第两百零二章 龚子楠的心思(一更)() 
通贤龚府里的绣楼,依着竹林而建。

    绣楼上的窗台绛纱低垂。

    一名二八女子依在窗纱边,远远望去只是勾勒出一个倩影,但见风儿吹起,绛纱微动。

    只见窗外竹影映入纱来,满屋内阴阴翠润,这女子叹息一声坐在窗边弹起了曲。

    龚子楠在另一间院子练字,但听得乐曲声响起,不由笔一停,一旁给之研墨的书童清墨笑着道:“少爷,小姐她又在弹这首思无邪了。”

    “多嘴。”龚子楠斥了一句。

    清墨知这主人性格一贯宽厚,吐了吐舌头。龚子楠搁下笔,叹气道:“大伯前几日与娘道,要替姐姐说一门亲事,那人家原先是他在南监时的弟子,听闻样貌人才家境都极好的。但姐姐不知从何听来的,找娘闹了一顿,似十分生气呢。”

    清墨笑着道:“那是自然少爷,你大伯膝下无女,把小姐当作亲生女儿一般看待,多操心了一些也是当然,只是小姐不乐意他插手而已。”

    “婚姻之事,本就是父母之命,媒妁之言的,有何乐意不乐意的。我爹几年前没了后,一直都是大伯照料我们家,他怎么就不能替我爹做主了?”

    清墨点点头道:“那我知道了,定是别有他情。
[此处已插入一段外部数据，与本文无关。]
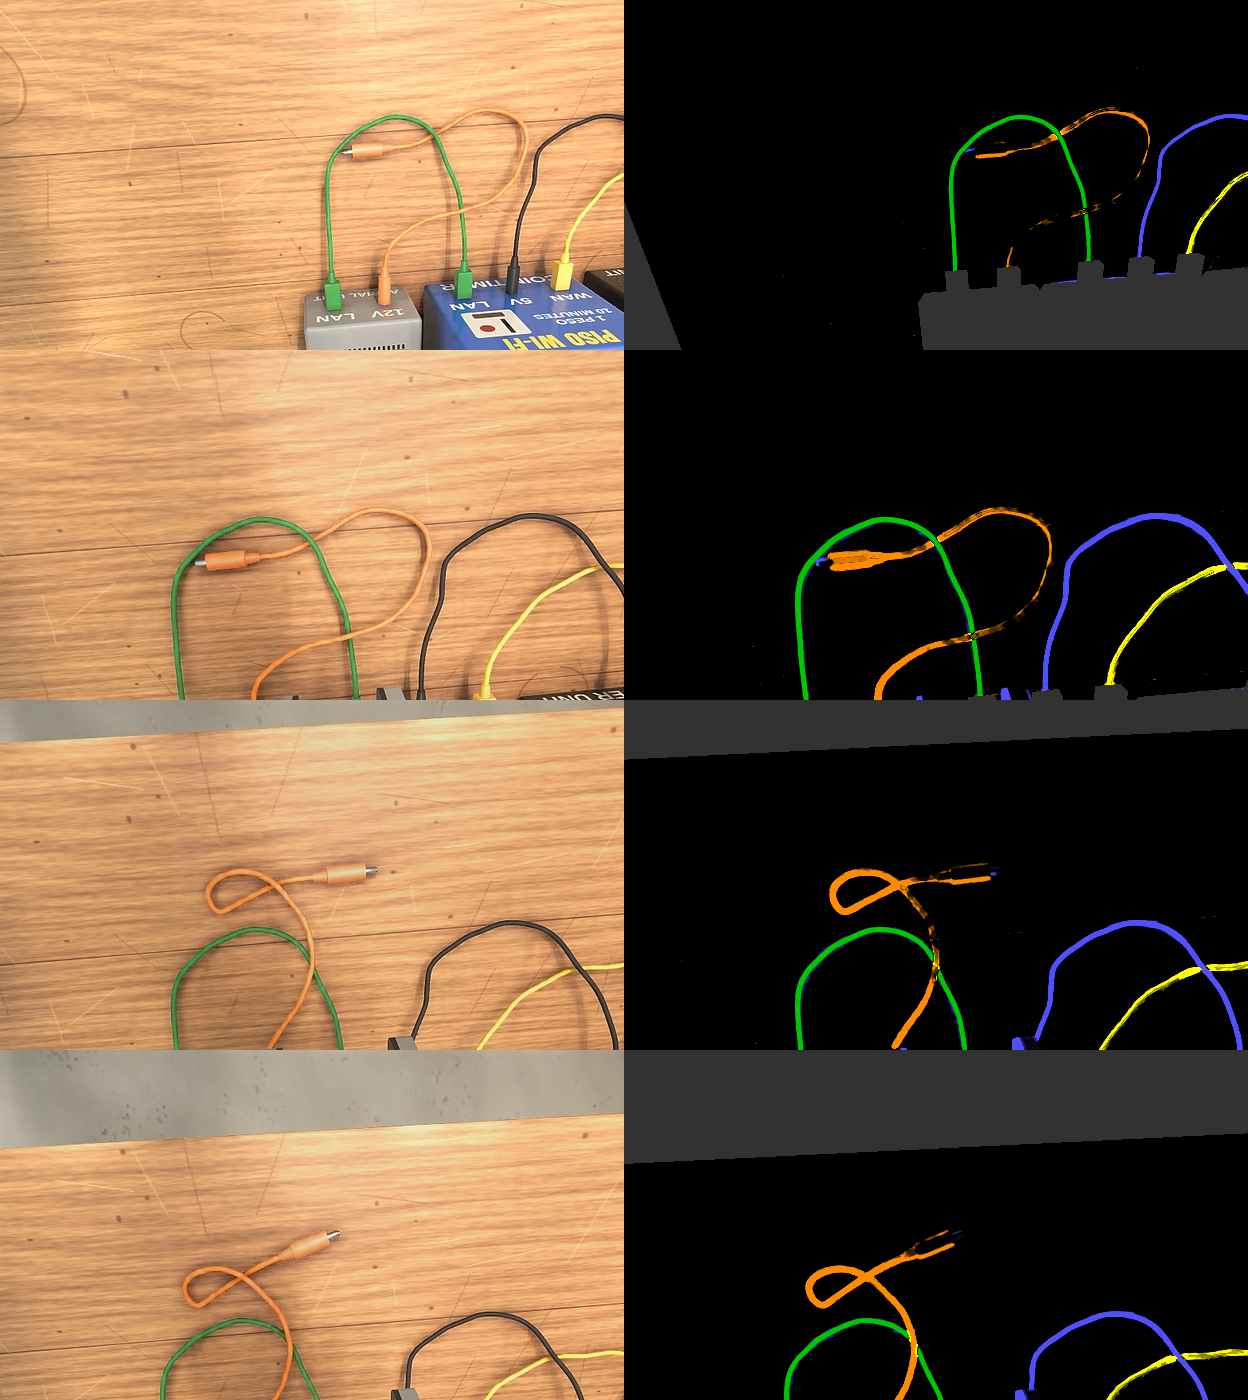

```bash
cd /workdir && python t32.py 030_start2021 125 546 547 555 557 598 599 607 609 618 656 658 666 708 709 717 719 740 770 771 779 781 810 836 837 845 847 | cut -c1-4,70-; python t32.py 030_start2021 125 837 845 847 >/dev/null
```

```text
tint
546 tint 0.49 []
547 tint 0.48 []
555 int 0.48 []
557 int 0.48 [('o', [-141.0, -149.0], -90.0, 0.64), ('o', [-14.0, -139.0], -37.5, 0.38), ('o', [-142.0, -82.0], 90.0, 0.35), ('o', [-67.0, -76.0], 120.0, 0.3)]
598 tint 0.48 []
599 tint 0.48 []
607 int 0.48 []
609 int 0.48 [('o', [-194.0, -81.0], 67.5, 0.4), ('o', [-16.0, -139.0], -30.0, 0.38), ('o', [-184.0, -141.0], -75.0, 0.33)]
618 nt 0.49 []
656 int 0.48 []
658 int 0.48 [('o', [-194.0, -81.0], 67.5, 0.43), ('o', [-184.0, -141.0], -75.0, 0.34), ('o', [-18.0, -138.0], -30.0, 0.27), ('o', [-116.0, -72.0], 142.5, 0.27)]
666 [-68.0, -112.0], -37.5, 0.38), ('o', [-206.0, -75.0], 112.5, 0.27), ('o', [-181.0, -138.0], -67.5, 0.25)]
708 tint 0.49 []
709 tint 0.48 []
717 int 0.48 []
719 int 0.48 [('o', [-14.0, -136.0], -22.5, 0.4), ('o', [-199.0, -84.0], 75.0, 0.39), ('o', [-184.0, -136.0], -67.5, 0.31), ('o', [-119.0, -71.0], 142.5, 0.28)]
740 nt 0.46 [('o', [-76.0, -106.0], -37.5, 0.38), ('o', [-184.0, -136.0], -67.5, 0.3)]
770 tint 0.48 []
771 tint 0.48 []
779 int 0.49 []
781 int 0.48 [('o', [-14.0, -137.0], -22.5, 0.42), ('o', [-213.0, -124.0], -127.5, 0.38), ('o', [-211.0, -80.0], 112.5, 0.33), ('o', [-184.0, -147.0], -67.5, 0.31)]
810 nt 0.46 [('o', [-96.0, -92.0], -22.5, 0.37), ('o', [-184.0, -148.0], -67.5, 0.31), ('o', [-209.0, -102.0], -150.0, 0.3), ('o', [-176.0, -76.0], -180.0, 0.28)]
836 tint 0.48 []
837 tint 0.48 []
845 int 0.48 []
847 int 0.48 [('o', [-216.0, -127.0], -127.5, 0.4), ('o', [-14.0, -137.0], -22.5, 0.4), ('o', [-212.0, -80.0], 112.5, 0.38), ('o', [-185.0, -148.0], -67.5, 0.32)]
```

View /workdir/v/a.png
”

    “你知道什么?”

    “少爷你读书那么聪明,这男女的事一点都不明白,小姐既是不乐意,就是心底有人了。”

    “胡说。”龚子楠将纸卷起朝清墨脑袋上敲去道,“我姐姐他出身名门,家风严谨,怎么可能有私相授受之念头。”

    清墨当手挡着,急忙道:“少爷,这也不是没可能啊,正所谓不会相思,学会相思,就害相思。情之所钟的事,自己怎么道得清?”

    龚子楠骂道:“早知不该带你去看西厢记了,看完以后,满嘴胡话,学了一肚子都是男盗女娼的。”

    “嘿嘿,少爷,你不要动怒啊,眼下是如何了解小姐的心结才是。你想想小姐是否有了意中人?这意中人是谁?若这意中人正好与我们龚家门当户对,我们是不是?”清墨腆着脸在那献计道。

    龚子楠作势又要打,这时听得琴声忽止,自思道,姐姐平日待我甚好,若是她嫁个如意郎君,我心底的欢喜未必比她少呢。

    龚子楠又思道,姐姐平日大门不出,二门不卖,一直深在闺阁,平日也都没有见什么陌生男子。

    姐姐唯一就是平日与自己聊天,而自己与她说得最多的,就是书院里的事,还有平日姐姐待其他人问的都不多,唯独自己的好朋友林延潮问得多一些。

    对了,林延潮。龚子楠瞬间想到,他当初救过自己和姐姐的性命,对他们姐弟俩正是有救命之恩啊。龚子楠走来走去,心想当初落水时救人,必有肌肤之亲,虽说当时年纪尚幼,但谁知姐姐会不会记下,心底有了他。

    想到这里,龚子楠激动走来走去,他平时很少有看得上的朋友,林延潮算是一个。而林延潮人品好,学问好,样貌虽不俊俏但是也不差。

    龚子楠左思右想,越想越觉得,自己想得不错。他想找姐姐去确认一下,却想自己姐姐脸薄,必是不会承认,索性自己去找母亲商议就是了。

    龚子楠是急性子,当下二话不说,即去堂里找母亲。

    龚夫人刚刚午睡过了,这才起床,见自己儿子急匆匆地跑来,当下问道:“楠儿,何时这么急?”

    龚子楠立即道:“娘,你可还记得当初在闽水边,有一少年救下我和我姐姐的事?”

    龚夫人脸上掠过一丝不快道:“乡试马上到了,你大伯整日让我督促你的学业,我知你一贯自觉的,也没强逼着,哪知你却整日想这些风马牛不相及的事。快回去读书,否则我告诉你大伯。”

    龚子楠被龚夫人板下脸来训斥了一句道:“娘,我来与你说的是,姐姐的终身大事。”

    “什么?”龚夫人当下不敢大意问道,“怎么与你姐姐的终生大事,合起来谈了?”

    龚子楠当下将自己的怀疑一五一十地与龚夫人说了个清楚然后问道:“娘,你看我猜得对不对?”

    龚夫人冷笑道:“平白无故,你又怎么猜得你姐姐的心思,胡乱瞎想。”

    龚子楠道:“怎么会瞎想,娘,你也知我姐姐平日最是念恩了,记得昔日你得了急病,家里人束手无策,后城西胡大夫医术高超救了你的命。姐姐绣了一副‘华陀再世’字给他,整整费了半年功夫呢。”

    龚夫人听了不由露出得意之色道:“你姐姐这是孝顺,而不是报恩,别乱讲。”

    “孝顺,就是报答父母之恩嘛,所以当初宗海救下姐姐,姐姐不是心底一直觉得亏欠,想要感谢人家,说不定决定以身……”

    龚子楠见龚夫人脸色微变,将‘相许’两个字吞下。